Boost for biosecurity resources in budget

Biosecurity measures will be boosted for the fourth year in a row by the Labour Progressive Government, Biosecurity Minister Jim Sutton said today.

Budget 2003 allocates $2.457 million over four years for aircraft, passenger, and mail clearance. Another $2.3 million next financial year, rising to $2.5 million for the two following financial years, has been allocated for exotic disease response capability, specifically for foot and mouth disease. Extra ongoing funding of $117,000 has been allocated for reference laboratories, and $1.2 million has been allocated next financial year for surveillance for gypsy moth, wood-boring and bark beetles, and fire ants.

In addition, the government has allocated through the cross-departmental research pool administered by MORST $170,000 in 2003-04 and $365,000 in 2004-05 to produce a national wildlife disease surveillance framework to enable the future development of strategic and prioritized wildlife surveillance systems.

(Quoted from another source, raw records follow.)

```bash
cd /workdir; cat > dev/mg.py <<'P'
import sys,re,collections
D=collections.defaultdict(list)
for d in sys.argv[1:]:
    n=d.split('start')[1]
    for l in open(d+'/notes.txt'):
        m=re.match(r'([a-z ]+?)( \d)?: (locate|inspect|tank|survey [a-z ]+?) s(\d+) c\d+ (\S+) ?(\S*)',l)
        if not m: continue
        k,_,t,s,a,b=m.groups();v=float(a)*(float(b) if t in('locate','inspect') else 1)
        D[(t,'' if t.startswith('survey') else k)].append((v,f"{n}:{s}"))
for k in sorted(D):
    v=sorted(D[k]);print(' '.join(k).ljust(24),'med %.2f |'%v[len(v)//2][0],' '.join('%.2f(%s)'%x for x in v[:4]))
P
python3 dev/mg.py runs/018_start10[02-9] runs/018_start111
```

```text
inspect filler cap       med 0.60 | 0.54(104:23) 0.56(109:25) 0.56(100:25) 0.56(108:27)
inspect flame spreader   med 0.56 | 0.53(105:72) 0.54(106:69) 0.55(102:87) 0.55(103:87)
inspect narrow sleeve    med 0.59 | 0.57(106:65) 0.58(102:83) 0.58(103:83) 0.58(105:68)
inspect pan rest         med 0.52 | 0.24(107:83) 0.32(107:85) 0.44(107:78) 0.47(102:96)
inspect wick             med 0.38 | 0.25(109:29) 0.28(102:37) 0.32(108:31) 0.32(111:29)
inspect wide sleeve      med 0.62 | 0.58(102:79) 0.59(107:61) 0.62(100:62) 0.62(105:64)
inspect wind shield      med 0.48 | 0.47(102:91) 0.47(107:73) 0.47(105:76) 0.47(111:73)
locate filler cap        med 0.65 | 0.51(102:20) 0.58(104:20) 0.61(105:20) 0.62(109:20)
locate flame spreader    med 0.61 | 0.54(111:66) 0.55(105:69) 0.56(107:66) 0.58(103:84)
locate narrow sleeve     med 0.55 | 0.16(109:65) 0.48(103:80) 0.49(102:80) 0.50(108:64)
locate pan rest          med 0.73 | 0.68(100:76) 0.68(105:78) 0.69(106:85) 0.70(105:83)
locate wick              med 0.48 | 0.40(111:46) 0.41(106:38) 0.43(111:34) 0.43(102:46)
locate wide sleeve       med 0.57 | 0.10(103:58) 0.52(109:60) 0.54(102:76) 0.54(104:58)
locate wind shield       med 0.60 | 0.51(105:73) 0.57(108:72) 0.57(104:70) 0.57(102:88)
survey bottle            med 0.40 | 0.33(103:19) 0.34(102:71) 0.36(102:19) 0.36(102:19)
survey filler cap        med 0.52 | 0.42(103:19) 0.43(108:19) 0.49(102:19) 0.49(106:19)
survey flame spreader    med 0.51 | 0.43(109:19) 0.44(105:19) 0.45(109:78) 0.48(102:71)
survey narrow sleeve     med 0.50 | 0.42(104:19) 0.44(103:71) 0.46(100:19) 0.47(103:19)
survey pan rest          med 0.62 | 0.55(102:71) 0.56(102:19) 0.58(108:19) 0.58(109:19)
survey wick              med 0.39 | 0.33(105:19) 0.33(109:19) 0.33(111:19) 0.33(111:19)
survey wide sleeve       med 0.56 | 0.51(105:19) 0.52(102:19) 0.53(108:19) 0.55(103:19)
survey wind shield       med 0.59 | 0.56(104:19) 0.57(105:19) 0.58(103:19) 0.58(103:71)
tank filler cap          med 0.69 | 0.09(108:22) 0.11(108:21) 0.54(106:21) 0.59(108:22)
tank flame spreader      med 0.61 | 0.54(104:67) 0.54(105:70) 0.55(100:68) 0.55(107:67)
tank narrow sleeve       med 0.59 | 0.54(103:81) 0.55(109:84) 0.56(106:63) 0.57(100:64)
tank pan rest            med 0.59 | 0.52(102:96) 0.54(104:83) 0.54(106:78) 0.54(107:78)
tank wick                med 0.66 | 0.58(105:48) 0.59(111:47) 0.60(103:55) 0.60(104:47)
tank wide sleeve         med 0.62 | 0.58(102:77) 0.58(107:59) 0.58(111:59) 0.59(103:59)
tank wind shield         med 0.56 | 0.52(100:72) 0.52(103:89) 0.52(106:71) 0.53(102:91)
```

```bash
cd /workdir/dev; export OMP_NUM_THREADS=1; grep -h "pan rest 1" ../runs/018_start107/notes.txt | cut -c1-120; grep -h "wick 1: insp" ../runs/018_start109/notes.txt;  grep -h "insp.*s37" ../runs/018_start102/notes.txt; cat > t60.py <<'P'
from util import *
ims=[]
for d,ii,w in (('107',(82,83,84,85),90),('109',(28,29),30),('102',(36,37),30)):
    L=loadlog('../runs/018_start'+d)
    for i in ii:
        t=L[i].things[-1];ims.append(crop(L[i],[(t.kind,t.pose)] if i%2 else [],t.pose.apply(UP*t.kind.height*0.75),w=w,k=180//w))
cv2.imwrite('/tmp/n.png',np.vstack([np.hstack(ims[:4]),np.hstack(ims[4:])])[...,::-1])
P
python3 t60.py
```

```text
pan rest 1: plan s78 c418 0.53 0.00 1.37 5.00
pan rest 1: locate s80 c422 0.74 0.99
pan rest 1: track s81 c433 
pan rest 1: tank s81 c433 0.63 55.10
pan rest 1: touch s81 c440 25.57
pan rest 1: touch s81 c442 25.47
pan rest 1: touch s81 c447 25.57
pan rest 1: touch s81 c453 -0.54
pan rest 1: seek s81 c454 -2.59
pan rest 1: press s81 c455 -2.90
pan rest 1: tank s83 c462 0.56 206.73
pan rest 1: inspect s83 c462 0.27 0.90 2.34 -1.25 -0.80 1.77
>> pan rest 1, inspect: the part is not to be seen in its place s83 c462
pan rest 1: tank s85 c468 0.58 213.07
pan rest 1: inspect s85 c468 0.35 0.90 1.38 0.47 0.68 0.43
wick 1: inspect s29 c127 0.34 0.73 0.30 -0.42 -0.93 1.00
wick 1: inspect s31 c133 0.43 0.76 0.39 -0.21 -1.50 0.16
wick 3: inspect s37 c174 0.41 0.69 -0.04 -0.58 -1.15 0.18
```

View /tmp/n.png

Mr Sutton said the government took biosecurity extremely seriously.

“Since we became government, we have worked to fill the holes and close the gaps previous governments left in our biosecurity and border controls. Extra Ministry of Agriculture and Forestry staff have been employed, more soft-tissue x-ray machines and detector dogs have been installed in airports around the country. Instant fines for breaches have been implemented. We are still the only country in the world to screen mail, air crew and passengers and their baggage for biosecurity breaches.”

Mr Sutton said that according to an Auditor-General’s report, this government is now spending $50 million extra a year on baseline biosecurity funding than previous governments.

“Primary production is the cornerstone of the New Zealand economy, and the government is working hard to ensure our country is kept free from pests and diseases that could devastate trees, crops, and animals.”